Пистолет | страница 3




Меня любовник бросил. Он старше меня на тридцать лет был. Или даже больше, на сорок. Короче, старик. Но классный дядька. Такого папика поискать. И вот я, типа, не могла это пережить. Хотела покончить с собой. Ну, слабачка. Ебарь бросил – это же не повод, чтобы ручонки на себя наложить. А я вот захотела. И – пошла топиться.

Прихожу на мост. На мост через Оку. Высокий, между прочим, мост. Сорок метров вниз лететь. Серая такая вода, стальная, блестит, как железо, и день серый. И на душе у меня дико, жутко. Вообще все херово. Подошла близко к перилам. Машины мимо несутся! Трамваи гремят! А я ногами на железяке какой-то, с заклепками, стою, и мост подо мной трясется. Сейчас, думаю, ка-ак сигану! И вниз гляжу. И голова закружилась. И…

И…

Погодите, затянусь…

И подо мной мост поплыл, как лодка! А вроде на попятный – стыдно. Самой себя стыдно. И жалко. И все в башке плывет к черту. Думаю: надо быстрее. Перевалилась животом через перила. Уже ногу перебросила.

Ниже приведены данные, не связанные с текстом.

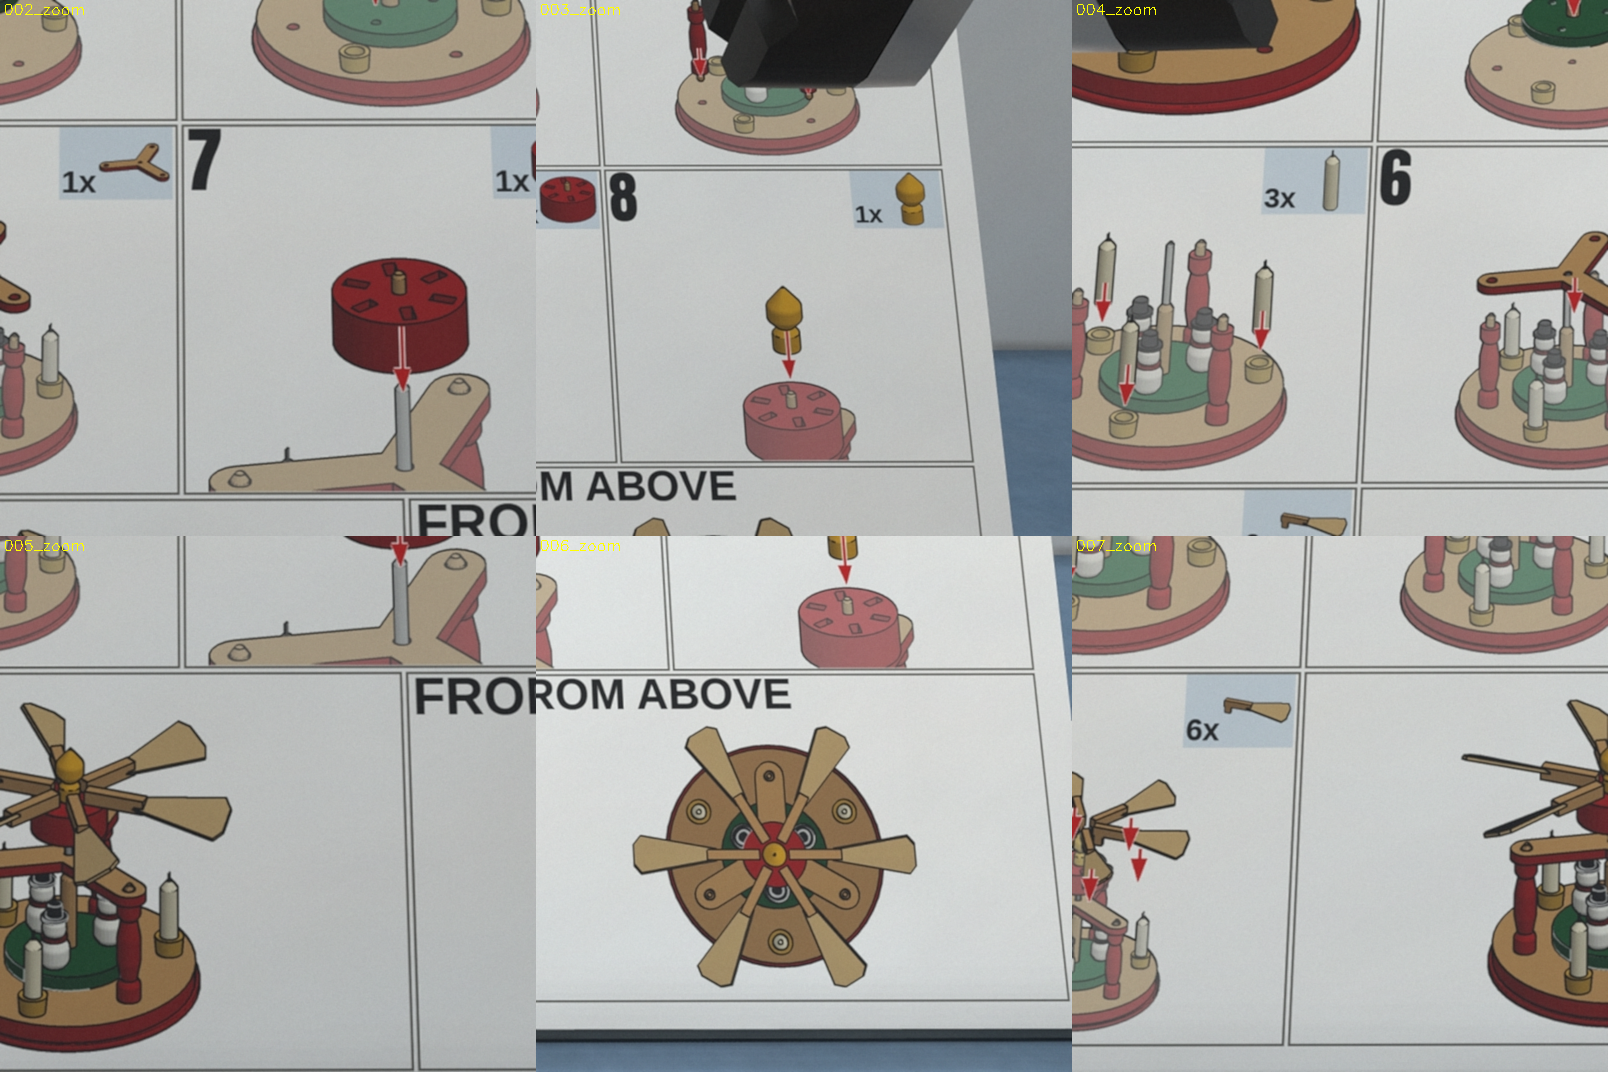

Уже – задница перетягивала, чувствую, сейчас начну падать, вот… А руки-то, руки – железо холодное – хватают… Пальцы как крючья сделались, как когти…

И вдруг меня – сзади – кто-то – р-р-раз! – и на себя! И тянет!

И так матерится, так!.. я в жизни никогда не слышала, чтобы кто-то так матерился, ну никогда, никогда…

И орет: ну ты, девка, ты!.. Дрянь, сволочь, гадина, ну и еще по-всякому, что я тут буду перед вами материться, что ли?.. короче, оглушил меня совсем! И плюхнул на железяки эти клепаные! Животом! Я так ударилась! Думала – он мне все потроха отбил.

Лежу без движения. Он меня перевернул – животом вверх.

Лежу, как мяса кусок!

Он мне орет: ты, блядь, где живешь?! Я тебя домой отвезу! Ну! Говори!

Ну я ему и говорю: на Гребешке.

Слышу: тачку тормознул. Шоферу что-то злое бормочет. Потом ко мне шагнул. Меня под мышки взял, и под коленки. Я-то не такая уж легкая. Кость у меня широкая. А он меня поднял, как делать нечего.

Лежу на руках – у мужика? Какое там! У парня! Пацана!

Гляжу ему в лицо – лет шестнадцать ему, что ли.

И мысли скачут: ну вот, то переросток, то недоросток. То старик, то молокосос.

И он мне в рожу глядит. И улыбнулся вдруг. Так тепло. Только что матерился гадко, а тут – улыбка… такая…

Гляжу: раскосый. Татарин, что ли? Или казах? В общем, чучмек какой-то. Из смерти, короче, за шкирку, как кошку, меня выволок.

В тачку кинул, на заднее сиденье, как мешок. Сам к водиле сел. «На Гребешок! – говорит. – Живей, худо ей!»

Водила поехал.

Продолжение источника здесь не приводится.